Shape modeling of volumetric medical images is a critical task for quantitative analysis and surgical plans in computer-aided diagnosis. To relieve the burden of expert clinicians, the reconstructed shapes are widely acquired from deep learning models, e.g. Convolutional Neural Networks (CNNs), followed by marching cube algorithm. However, automatically obtaining reconstructed shapes can not always achieve perfect results due to the limited resolution of images and lack of shape prior constraints. In this paper, we design a unified framework for the refinement of medical image segmentation on top of an implicit neural network. Specifically, To learn a sharable shape prior from different instances within the same category in the training phase, the physical information of volumetric medical images are firstly utilized to construct the Physical-Informed Continuous Coordinate Transform (PICCT). PICCT transforms the input data in an aligned manner fed into the implicit shape modeling. To better learn shape representation, we introduce implicit shape constraints on top of the signed distance function (SDF) into the implicit shape modeling of both instances and latent template.
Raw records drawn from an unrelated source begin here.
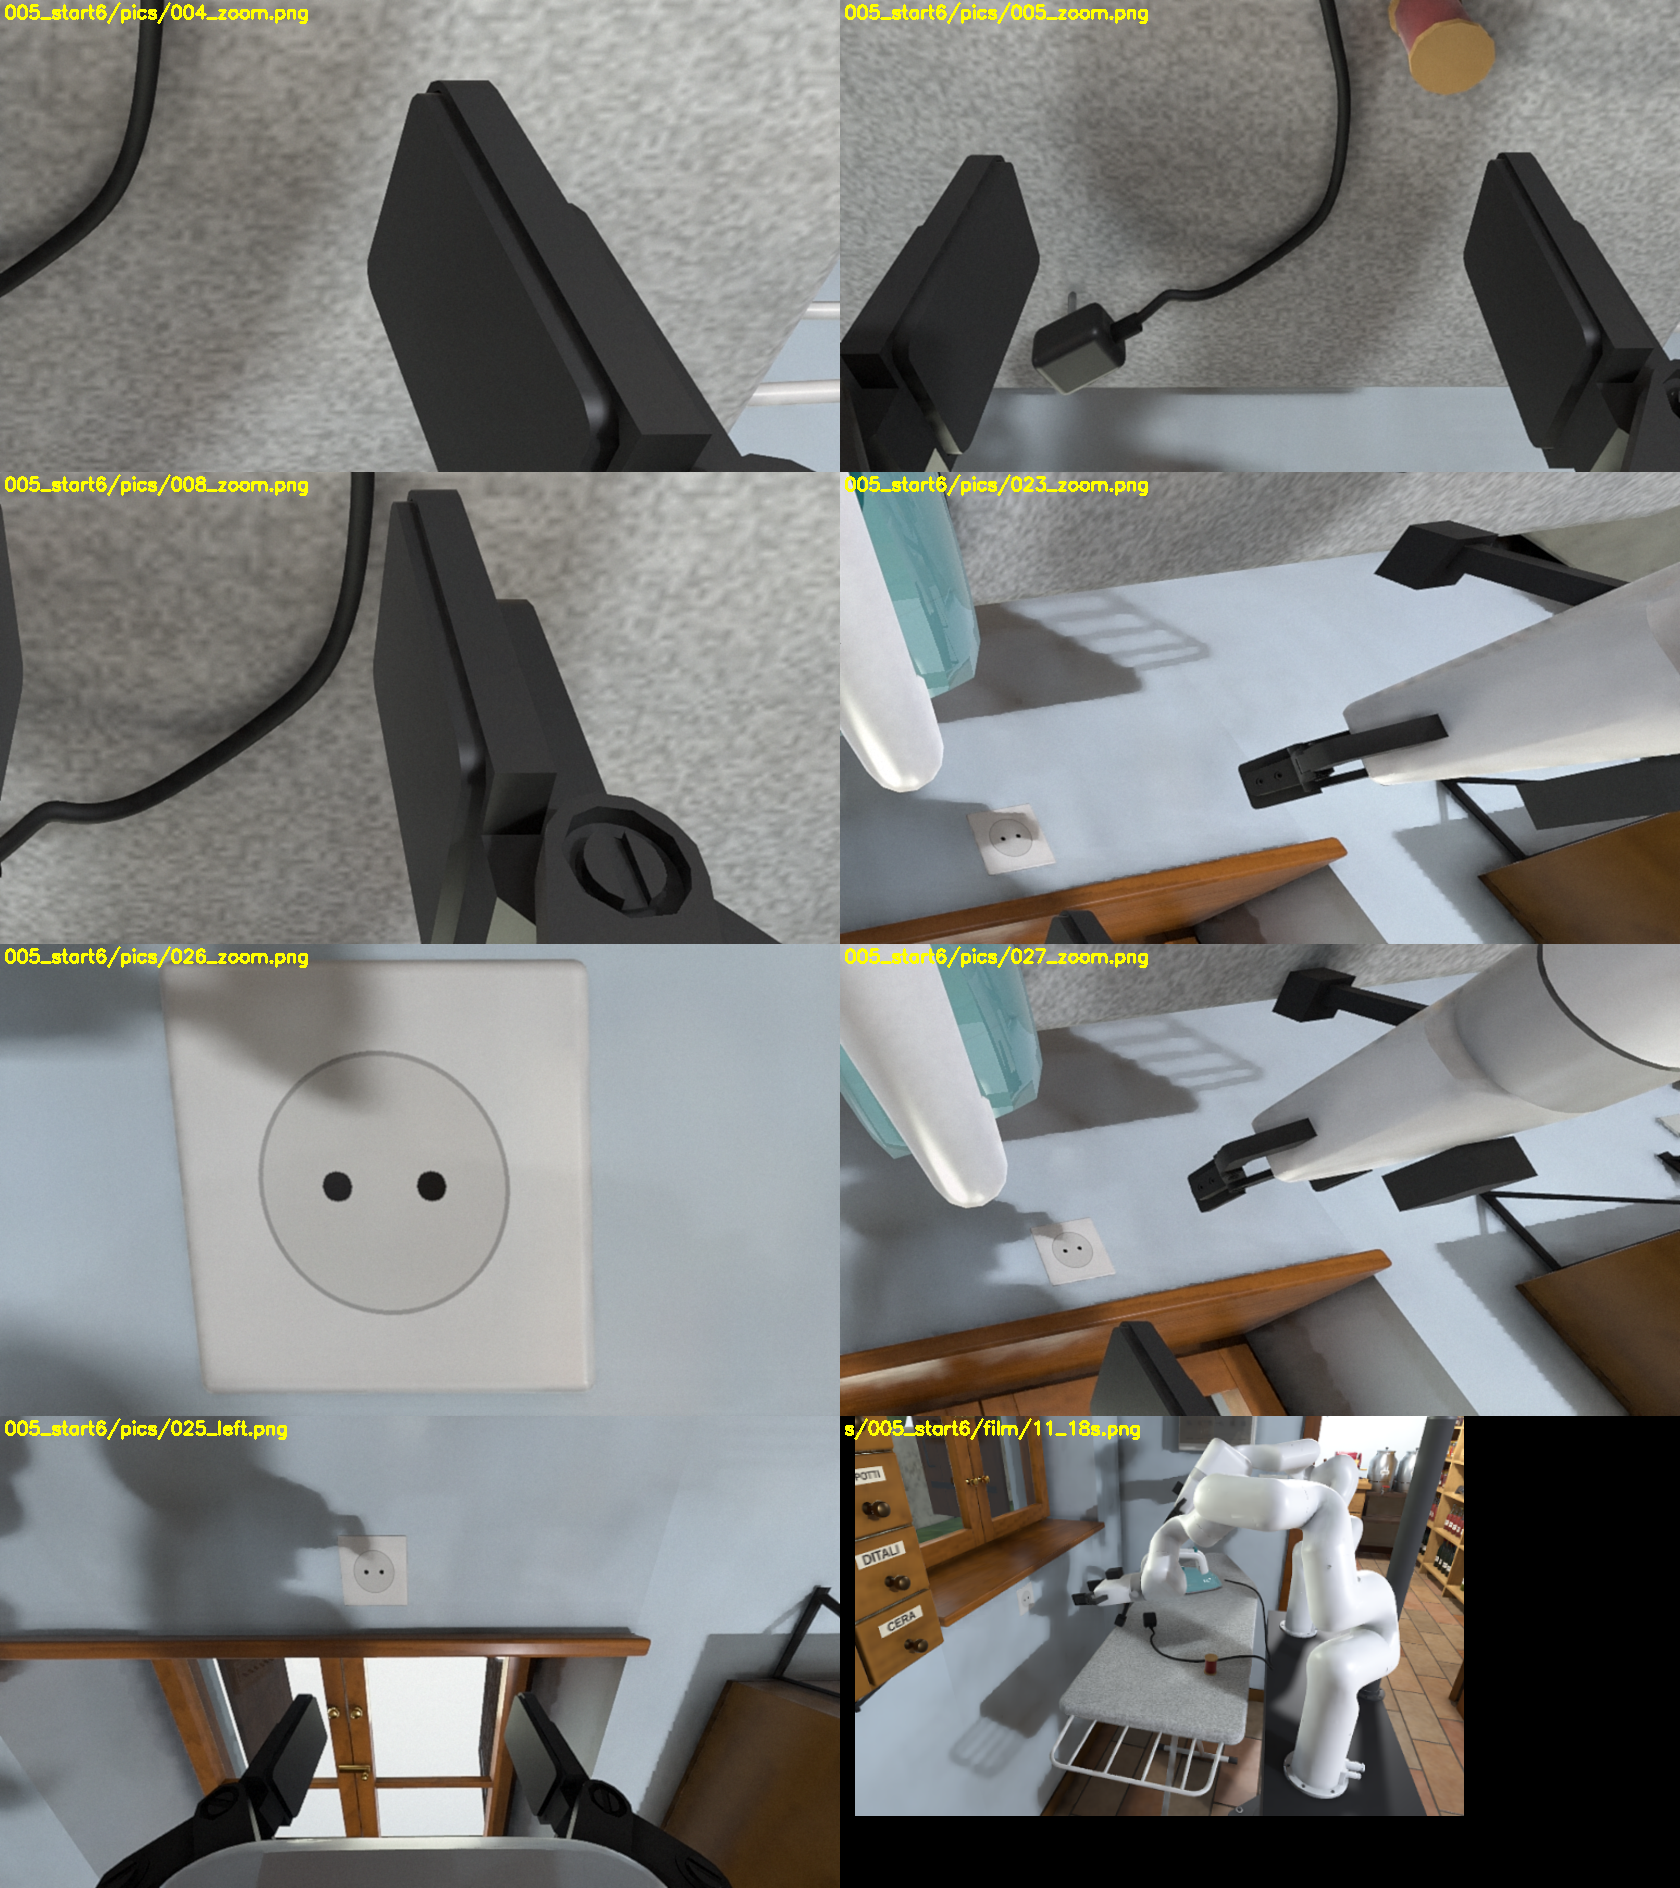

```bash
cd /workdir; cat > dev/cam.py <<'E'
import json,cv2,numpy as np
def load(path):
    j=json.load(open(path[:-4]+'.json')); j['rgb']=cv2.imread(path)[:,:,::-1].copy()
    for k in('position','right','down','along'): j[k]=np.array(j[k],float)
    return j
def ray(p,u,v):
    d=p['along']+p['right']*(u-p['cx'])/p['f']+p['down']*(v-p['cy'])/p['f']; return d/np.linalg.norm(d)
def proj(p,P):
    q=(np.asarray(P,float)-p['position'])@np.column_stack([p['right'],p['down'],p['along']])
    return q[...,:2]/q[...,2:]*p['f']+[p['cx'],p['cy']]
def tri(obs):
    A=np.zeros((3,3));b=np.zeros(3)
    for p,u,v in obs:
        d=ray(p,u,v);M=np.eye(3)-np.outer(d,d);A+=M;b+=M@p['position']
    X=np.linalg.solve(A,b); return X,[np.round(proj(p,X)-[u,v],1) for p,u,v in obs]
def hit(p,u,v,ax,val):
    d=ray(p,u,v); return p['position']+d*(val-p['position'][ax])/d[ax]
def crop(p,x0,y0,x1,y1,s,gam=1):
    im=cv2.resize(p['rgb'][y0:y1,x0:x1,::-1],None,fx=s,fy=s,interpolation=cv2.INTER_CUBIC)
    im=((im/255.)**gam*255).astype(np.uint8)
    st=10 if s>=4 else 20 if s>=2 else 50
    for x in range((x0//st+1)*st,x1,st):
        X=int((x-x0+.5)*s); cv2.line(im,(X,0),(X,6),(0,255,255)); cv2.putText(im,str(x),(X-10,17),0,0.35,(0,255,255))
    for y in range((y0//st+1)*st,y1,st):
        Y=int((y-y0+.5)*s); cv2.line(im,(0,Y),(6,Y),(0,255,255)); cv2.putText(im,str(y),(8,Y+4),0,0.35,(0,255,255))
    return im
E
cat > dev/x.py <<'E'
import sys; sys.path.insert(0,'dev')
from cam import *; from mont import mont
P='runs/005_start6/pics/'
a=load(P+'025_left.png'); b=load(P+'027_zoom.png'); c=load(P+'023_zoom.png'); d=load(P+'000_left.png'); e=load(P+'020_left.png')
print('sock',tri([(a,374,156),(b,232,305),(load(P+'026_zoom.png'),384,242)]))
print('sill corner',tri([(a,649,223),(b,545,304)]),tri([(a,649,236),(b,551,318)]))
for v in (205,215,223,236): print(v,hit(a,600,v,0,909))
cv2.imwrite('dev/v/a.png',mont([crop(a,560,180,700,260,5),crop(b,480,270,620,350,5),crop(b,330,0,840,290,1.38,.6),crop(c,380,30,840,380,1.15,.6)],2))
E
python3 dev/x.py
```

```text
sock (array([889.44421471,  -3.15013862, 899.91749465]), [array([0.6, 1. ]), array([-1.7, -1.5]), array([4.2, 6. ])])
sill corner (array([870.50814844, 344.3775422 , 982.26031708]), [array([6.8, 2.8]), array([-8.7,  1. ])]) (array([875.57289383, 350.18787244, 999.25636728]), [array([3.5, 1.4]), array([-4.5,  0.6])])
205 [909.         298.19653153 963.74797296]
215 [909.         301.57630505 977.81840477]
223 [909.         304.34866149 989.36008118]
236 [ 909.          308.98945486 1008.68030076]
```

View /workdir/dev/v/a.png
For the inference phase, a template interaction module (TIM) is proposed to refine initial results produced by CNNs via deforming deep implicit templates with latent codes. Experimental results on three datasets demonstrated the superiority of our approach in shape refinement. The Chamfer Distance/Earth Mover's Distance achieved by the proposed method are 0.232/0.087 on the Liver dataset, 0.128/0.069 on the Pancreas dataset, and 0.417/0.100 on the Lung Lobe dataset.